On the other hand, the similar expression “It’s written [or “not written”] in stone,” which has become increasingly popular in recent years, does not have a Jewish origin and is not particularly associated with Jewish speakers. And yet it, too, sounds as if it might originally have referred to the Bible. Did it?
The reasons for thinking so can be found in this Saturday’s Torah portion of Ki Tisa, in which we read that God “gave unto Moses, when he had made an end of speaking to him upon Mount Sinai, two tablets of testimony, tablets of stone, written with the finger of God.” The biblical story proceeds to tell us that when Moses descended with these tablets from the mountain and saw The Children of Israel worshipping the Golden Calf, he cast them to the ground and smashed them, after which God told him to carve another set.
Although these two tablets are commonly represented as the Ten Commandments, there is actually no place in the Bible that says — Vu shteyt es geshribn? — that this is what they were. Indeed, according to later Jewish legend it was only the tablets Moses broke that had the Ten Commandments on them, not the set that replaced them. Thus, we have the charming tale in the midrashic volume of Exodus Rabba, which tells us that because Moses broke the tablets to defend the Israelites in the Court of Heaven, hoping to acquit them on the grounds that now there no longer was any proof of the existence of a commandment against idolatry, God rewarded his love of his people by saying: “Do not grieve for the first tablets, which had only the Ten Commandments on them. The new set I give you will have the whole Law and every interpretation and story concerning it.”

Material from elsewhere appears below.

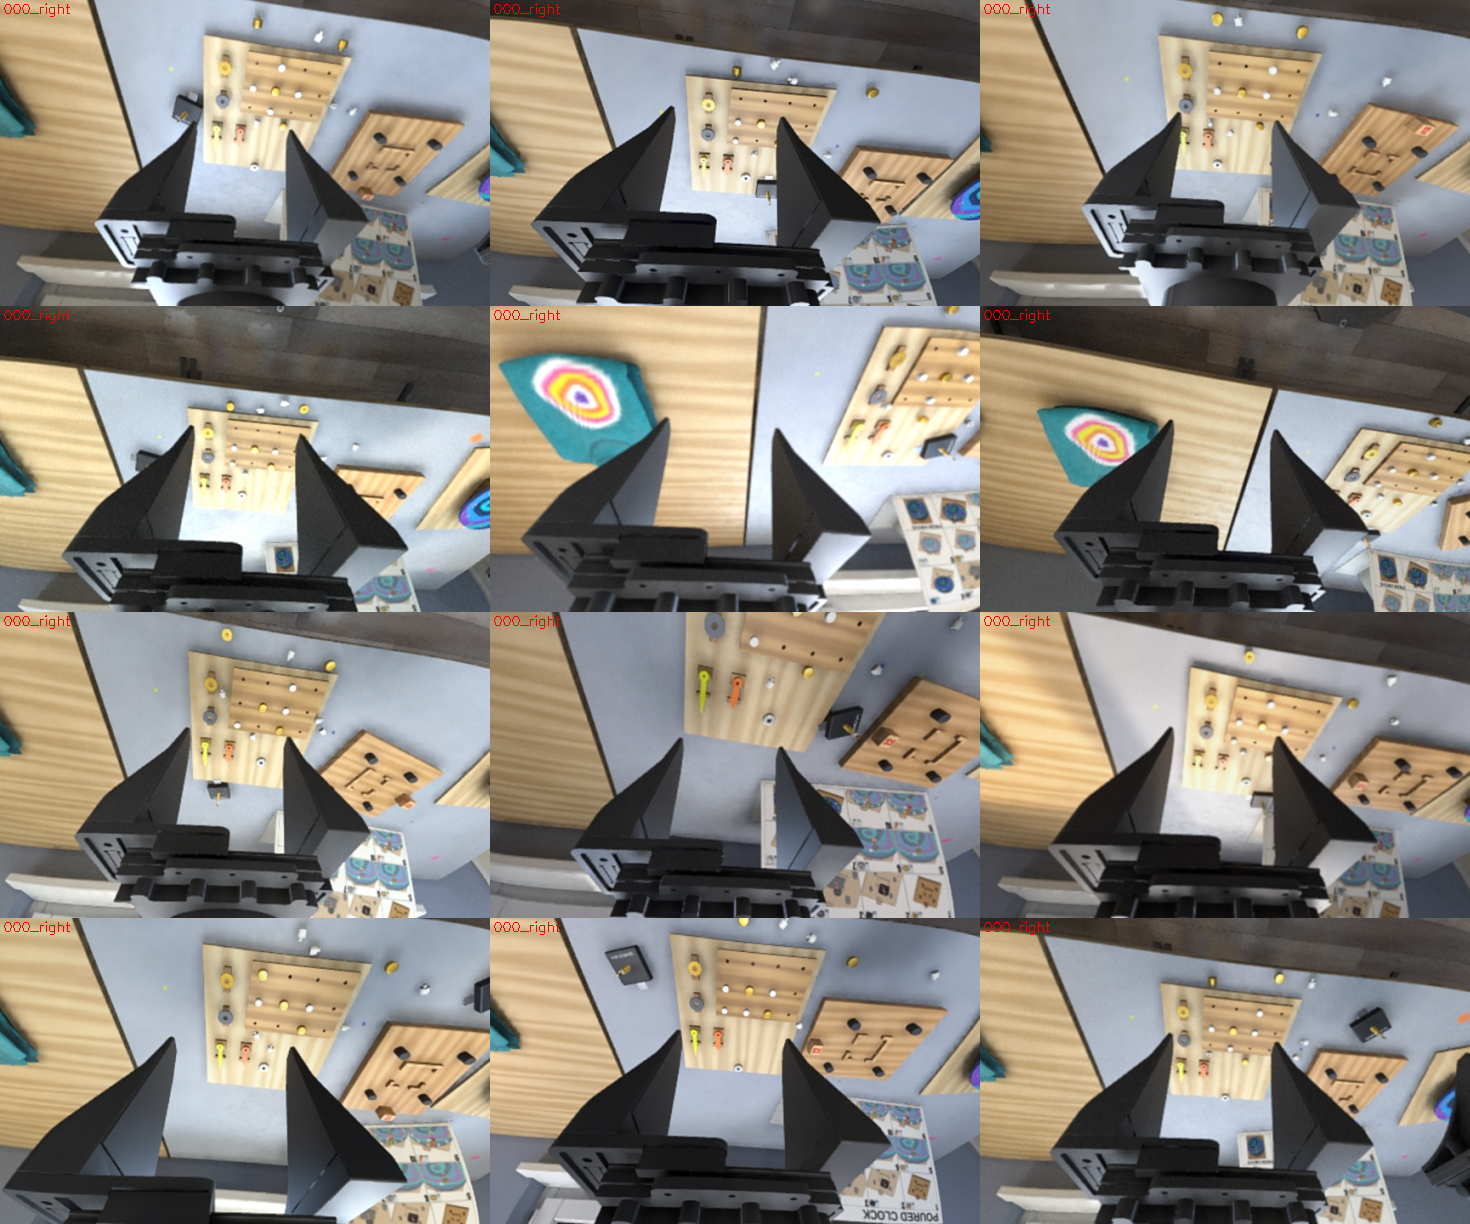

Of course, since writing that is carved in stone survives longer than any other kind when exposed to the elements, “written on stone” could originally have referred to other things, too, such as gravestones, or ancient steles or stone inscriptions. There’s no way of knowing for sure who first invented the expression and under what circumstances. The one thing that’s certain is that while “It’s not written in stone” and “Where is it written?” mean the same thing, the first is declarative and the second interrogative. One doesn’t ask, “Where is it written in stone that I have to retire?” and one doesn’t state, “It isn’t written that I have to.” Why not? Probably because, as is known, Jews like to ask questions. Can you think of a better reason?